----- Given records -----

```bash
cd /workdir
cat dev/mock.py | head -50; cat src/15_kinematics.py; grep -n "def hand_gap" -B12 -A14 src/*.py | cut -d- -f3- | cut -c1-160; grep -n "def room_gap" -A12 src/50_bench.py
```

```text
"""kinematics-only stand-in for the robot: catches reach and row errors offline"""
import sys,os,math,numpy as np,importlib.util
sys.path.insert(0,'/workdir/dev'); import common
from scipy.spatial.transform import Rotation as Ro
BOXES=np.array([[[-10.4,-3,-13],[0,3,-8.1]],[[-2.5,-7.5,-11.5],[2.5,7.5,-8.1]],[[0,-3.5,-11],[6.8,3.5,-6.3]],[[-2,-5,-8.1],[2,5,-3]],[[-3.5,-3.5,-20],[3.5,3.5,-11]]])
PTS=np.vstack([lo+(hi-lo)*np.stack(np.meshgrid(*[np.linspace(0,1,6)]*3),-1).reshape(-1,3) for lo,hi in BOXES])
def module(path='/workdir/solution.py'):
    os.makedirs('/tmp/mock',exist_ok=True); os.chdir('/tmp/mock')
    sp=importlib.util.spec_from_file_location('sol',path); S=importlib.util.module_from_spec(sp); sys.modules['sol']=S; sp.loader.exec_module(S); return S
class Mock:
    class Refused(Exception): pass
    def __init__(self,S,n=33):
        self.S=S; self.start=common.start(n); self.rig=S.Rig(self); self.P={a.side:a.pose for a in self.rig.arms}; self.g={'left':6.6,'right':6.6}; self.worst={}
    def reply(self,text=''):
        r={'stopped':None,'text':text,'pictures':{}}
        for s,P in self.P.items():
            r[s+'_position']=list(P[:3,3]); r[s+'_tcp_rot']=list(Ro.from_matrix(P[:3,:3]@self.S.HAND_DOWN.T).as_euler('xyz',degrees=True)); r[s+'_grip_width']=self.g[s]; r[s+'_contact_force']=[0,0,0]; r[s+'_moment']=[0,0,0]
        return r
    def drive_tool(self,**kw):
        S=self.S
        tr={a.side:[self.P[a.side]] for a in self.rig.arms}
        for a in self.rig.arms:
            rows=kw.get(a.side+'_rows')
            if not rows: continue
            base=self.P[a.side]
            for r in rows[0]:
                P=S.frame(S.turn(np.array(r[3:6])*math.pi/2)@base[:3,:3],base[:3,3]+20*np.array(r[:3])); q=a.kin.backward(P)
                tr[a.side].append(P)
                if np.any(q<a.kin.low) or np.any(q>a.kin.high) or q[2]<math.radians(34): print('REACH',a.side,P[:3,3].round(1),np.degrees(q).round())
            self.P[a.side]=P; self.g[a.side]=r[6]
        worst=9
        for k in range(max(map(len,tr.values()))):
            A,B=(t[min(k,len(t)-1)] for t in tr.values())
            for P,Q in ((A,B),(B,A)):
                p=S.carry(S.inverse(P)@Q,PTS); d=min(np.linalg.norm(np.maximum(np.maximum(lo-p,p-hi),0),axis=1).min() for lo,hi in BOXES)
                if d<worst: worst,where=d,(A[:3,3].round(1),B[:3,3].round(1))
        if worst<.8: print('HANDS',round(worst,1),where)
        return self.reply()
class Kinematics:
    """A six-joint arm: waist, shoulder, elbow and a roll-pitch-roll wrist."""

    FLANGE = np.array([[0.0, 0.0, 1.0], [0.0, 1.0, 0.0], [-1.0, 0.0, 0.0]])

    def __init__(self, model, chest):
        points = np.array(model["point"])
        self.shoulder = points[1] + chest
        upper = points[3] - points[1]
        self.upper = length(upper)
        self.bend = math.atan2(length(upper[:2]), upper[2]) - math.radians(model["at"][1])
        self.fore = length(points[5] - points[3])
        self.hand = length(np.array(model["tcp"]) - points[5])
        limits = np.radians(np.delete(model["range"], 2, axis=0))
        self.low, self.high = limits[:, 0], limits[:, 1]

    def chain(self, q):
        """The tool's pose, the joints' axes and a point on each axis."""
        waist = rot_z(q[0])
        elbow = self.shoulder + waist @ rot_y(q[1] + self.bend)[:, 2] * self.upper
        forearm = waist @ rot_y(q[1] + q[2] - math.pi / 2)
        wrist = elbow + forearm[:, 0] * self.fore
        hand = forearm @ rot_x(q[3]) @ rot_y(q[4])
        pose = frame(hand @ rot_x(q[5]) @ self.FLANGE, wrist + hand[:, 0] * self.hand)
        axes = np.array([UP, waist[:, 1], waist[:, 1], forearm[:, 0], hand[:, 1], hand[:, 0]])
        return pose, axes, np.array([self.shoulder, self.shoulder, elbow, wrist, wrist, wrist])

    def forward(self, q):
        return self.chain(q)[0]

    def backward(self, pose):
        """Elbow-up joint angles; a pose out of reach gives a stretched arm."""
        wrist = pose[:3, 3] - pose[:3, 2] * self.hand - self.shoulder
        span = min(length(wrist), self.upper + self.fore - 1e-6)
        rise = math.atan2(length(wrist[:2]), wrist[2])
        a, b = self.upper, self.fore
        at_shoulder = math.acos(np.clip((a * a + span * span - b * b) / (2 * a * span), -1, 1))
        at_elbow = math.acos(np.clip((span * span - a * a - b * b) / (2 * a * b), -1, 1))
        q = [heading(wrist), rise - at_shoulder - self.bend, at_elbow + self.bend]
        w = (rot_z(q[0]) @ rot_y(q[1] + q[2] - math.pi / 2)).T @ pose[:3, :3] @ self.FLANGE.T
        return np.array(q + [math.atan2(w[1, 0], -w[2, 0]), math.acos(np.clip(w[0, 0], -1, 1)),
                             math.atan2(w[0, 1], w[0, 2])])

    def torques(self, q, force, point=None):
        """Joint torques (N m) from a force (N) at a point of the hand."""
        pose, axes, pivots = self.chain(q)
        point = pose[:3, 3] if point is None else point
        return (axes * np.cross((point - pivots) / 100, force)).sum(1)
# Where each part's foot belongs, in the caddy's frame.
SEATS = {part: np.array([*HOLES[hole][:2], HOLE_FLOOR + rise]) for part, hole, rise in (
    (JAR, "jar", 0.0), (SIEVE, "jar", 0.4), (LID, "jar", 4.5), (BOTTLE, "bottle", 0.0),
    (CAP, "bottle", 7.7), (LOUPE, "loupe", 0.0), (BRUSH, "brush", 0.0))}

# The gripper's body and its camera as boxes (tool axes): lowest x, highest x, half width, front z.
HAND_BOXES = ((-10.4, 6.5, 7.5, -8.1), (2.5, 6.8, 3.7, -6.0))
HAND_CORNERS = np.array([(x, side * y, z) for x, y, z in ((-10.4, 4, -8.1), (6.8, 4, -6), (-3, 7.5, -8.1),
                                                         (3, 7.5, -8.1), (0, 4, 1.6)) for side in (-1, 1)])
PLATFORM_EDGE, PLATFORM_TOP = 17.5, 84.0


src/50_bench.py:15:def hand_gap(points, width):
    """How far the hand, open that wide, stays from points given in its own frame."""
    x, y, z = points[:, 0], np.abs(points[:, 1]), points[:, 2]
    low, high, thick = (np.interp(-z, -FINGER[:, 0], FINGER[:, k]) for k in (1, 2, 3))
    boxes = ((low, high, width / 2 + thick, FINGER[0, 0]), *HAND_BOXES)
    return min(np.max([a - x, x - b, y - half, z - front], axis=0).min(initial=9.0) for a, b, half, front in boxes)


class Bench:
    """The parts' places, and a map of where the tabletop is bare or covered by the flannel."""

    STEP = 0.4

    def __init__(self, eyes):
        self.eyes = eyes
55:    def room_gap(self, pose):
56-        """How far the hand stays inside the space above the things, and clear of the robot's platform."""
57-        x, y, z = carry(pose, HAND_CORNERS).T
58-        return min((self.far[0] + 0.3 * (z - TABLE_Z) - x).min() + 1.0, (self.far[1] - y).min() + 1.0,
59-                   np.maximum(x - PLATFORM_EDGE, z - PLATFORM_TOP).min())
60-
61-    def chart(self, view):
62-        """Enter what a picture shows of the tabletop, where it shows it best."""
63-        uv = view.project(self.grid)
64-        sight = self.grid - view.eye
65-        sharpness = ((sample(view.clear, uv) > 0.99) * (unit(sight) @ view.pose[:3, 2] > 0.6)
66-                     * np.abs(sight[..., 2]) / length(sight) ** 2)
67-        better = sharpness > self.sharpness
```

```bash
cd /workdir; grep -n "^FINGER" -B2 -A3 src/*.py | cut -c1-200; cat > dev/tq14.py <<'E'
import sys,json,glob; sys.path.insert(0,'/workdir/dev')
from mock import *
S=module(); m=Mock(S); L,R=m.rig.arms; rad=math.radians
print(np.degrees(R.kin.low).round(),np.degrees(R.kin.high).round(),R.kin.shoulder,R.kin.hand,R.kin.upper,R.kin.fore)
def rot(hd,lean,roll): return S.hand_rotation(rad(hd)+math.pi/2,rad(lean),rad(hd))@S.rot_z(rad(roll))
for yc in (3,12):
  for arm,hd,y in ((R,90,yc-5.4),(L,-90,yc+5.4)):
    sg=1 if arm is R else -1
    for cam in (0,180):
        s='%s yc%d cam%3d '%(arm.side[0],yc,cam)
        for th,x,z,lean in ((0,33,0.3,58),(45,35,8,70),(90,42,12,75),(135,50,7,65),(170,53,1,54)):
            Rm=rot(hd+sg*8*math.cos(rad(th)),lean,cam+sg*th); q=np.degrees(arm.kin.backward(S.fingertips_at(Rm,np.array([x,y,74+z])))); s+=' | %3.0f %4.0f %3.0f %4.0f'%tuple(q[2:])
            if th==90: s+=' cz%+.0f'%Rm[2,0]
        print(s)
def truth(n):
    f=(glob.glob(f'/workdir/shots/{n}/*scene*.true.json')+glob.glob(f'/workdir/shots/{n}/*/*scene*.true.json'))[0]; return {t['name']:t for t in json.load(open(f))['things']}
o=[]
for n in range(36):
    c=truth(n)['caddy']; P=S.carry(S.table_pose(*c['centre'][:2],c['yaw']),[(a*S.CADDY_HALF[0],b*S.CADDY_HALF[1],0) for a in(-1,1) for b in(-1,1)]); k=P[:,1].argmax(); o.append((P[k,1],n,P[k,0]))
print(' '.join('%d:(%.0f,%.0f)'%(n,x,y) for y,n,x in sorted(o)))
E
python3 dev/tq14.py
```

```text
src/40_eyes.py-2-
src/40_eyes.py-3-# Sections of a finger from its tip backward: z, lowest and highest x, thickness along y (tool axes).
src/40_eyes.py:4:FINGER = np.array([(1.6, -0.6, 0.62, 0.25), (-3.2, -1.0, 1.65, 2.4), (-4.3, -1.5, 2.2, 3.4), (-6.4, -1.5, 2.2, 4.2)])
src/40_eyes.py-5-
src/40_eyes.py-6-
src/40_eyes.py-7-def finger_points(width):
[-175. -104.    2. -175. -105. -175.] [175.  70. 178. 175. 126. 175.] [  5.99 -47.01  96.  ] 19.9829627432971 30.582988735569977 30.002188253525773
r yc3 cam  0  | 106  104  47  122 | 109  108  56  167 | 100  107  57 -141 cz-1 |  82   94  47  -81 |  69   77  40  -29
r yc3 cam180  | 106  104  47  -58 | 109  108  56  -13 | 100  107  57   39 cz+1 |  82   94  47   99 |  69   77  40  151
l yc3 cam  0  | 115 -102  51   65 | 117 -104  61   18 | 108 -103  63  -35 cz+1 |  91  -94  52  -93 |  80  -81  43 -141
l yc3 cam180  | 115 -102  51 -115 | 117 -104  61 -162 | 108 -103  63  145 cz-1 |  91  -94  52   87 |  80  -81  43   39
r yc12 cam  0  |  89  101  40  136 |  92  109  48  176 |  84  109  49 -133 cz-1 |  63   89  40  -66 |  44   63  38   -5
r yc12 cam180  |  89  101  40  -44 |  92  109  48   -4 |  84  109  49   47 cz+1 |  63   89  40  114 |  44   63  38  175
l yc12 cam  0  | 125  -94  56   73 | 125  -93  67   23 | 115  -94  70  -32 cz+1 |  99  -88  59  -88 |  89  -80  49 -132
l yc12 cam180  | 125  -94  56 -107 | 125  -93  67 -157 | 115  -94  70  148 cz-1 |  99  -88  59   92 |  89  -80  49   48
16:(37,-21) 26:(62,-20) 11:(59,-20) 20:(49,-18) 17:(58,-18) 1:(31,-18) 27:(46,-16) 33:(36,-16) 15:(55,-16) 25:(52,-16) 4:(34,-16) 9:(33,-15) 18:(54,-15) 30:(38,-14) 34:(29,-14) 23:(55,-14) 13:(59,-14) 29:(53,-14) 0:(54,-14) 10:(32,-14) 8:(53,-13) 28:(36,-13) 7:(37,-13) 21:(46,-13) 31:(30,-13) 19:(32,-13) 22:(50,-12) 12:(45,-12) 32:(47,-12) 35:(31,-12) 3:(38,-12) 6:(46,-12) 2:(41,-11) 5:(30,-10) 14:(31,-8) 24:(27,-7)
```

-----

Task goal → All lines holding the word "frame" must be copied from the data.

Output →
                P=S.frame(S.turn(np.array(r[3:6])*math.pi/2)@base[:3,:3],base[:3,3]+20*np.array(r[:3])); q=a.kin.backward(P)
        pose = frame(hand @ rot_x(q[5]) @ self.FLANGE, wrist + hand[:, 0] * self.hand)
# Where each part's foot belongs, in the caddy's frame.
    """How far the hand, open that wide, stays from points given in its own frame."""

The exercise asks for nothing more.